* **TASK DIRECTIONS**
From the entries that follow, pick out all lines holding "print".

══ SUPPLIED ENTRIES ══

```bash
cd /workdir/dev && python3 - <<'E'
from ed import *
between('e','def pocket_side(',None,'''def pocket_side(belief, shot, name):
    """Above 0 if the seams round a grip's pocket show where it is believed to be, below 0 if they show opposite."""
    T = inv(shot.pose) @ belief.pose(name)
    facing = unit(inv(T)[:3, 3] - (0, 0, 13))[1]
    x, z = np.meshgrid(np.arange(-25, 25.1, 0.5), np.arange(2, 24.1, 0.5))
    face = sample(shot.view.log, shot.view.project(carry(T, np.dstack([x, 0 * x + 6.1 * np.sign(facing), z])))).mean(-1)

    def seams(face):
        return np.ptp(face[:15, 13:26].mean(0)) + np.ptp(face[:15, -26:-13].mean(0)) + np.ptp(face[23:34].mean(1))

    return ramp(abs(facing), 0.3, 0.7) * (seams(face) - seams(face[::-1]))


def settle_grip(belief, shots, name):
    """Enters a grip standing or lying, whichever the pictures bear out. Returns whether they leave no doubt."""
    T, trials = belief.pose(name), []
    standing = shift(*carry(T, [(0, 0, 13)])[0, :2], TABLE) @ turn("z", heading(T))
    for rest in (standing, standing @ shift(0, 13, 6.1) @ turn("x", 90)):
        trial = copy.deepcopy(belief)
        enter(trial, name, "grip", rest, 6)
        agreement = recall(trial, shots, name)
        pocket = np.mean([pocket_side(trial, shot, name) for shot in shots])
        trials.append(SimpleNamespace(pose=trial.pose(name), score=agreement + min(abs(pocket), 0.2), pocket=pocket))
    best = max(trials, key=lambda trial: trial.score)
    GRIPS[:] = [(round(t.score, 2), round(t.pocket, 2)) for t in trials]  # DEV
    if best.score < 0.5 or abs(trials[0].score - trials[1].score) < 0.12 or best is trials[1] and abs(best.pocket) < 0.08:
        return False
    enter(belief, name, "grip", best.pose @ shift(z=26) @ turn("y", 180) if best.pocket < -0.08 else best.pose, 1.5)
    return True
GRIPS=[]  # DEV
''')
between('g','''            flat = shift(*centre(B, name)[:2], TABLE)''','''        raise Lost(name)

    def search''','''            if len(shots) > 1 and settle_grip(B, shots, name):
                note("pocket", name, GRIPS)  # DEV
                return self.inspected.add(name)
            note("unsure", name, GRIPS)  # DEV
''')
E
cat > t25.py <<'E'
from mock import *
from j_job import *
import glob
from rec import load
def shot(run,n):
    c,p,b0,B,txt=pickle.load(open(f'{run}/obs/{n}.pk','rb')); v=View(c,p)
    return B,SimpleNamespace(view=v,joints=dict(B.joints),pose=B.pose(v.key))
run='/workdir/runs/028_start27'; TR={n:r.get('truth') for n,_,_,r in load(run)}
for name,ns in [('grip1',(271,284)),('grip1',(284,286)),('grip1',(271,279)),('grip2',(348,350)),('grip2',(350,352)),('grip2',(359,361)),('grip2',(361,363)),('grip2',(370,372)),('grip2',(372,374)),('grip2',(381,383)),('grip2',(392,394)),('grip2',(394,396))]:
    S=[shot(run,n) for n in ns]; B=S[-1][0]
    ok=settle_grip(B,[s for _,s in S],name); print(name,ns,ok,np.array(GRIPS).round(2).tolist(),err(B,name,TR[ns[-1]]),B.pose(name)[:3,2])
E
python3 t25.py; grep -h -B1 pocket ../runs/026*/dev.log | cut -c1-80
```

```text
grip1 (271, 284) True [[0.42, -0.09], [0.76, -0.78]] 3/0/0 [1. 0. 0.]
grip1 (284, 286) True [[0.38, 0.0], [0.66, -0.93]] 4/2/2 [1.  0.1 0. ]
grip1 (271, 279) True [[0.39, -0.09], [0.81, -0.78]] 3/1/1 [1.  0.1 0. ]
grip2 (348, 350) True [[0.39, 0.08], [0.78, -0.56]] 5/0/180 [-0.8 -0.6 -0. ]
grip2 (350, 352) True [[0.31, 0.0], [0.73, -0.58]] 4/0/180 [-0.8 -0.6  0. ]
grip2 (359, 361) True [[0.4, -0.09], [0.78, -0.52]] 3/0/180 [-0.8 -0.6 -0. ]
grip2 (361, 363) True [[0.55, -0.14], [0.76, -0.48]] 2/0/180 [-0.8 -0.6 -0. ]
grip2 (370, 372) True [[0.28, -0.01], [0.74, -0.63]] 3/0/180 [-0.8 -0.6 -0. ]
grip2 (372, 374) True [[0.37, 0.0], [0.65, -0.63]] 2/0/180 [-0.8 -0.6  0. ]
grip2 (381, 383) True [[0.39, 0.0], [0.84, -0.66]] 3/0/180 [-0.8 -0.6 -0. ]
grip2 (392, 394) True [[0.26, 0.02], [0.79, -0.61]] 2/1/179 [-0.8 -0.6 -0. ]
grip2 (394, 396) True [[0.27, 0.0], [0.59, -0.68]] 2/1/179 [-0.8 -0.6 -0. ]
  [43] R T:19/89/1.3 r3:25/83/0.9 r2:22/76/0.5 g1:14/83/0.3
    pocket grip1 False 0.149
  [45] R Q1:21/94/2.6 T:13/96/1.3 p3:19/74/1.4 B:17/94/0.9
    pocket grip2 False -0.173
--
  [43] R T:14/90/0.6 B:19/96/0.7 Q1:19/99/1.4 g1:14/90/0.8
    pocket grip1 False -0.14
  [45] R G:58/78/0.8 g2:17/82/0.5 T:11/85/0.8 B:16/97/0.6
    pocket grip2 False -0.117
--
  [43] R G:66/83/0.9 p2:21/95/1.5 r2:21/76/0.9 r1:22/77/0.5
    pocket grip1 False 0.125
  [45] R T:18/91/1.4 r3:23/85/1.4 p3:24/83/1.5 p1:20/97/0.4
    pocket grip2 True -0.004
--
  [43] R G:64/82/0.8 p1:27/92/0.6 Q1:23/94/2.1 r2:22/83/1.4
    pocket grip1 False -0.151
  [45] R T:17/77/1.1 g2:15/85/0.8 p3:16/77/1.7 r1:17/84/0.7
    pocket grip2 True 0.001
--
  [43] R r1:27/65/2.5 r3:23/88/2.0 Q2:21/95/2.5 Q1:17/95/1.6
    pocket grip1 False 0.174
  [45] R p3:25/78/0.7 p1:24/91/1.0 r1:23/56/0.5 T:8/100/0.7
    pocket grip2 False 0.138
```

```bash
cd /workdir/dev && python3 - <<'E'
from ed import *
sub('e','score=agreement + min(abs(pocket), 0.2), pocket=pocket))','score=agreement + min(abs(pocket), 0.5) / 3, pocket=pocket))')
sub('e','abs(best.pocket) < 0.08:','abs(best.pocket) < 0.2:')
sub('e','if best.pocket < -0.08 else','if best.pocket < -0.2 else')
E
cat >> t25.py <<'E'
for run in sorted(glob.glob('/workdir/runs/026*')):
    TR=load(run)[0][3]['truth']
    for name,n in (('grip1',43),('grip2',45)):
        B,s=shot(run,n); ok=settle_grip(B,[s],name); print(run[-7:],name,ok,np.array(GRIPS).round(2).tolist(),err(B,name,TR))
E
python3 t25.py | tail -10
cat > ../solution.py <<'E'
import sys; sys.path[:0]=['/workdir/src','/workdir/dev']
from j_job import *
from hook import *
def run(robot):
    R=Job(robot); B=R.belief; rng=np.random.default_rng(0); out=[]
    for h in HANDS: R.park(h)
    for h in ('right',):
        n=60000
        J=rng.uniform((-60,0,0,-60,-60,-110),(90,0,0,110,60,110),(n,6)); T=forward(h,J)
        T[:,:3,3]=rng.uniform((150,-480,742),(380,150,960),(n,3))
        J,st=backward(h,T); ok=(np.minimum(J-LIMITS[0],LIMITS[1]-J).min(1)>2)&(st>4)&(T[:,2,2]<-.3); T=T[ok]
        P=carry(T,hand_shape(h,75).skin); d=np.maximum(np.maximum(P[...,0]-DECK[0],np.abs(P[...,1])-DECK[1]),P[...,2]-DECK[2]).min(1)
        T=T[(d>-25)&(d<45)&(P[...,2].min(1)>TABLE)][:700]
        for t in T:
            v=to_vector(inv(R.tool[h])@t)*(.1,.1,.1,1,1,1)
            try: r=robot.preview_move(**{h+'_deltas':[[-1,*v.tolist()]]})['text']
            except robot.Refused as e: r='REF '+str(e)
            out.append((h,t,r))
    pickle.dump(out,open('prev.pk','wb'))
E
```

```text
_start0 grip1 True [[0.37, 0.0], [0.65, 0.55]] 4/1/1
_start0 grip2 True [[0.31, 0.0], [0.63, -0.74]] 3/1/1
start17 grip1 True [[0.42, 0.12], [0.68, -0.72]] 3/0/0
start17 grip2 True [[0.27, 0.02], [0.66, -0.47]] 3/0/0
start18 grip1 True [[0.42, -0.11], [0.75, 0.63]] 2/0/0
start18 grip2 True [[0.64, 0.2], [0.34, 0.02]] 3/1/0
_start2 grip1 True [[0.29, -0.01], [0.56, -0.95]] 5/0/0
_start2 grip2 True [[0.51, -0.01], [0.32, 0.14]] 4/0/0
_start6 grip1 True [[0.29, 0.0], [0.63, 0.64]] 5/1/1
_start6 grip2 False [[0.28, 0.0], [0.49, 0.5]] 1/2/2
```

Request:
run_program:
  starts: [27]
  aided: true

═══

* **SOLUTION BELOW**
    ok=settle_grip(B,[s for _,s in S],name); print(name,ns,ok,np.array(GRIPS).round(2).tolist(),err(B,name,TR[ns[-1]]),B.pose(name)[:3,2])
        B,s=shot(run,n); ok=settle_grip(B,[s],name); print(run[-7:],name,ok,np.array(GRIPS).round(2).tolist(),err(B,name,TR))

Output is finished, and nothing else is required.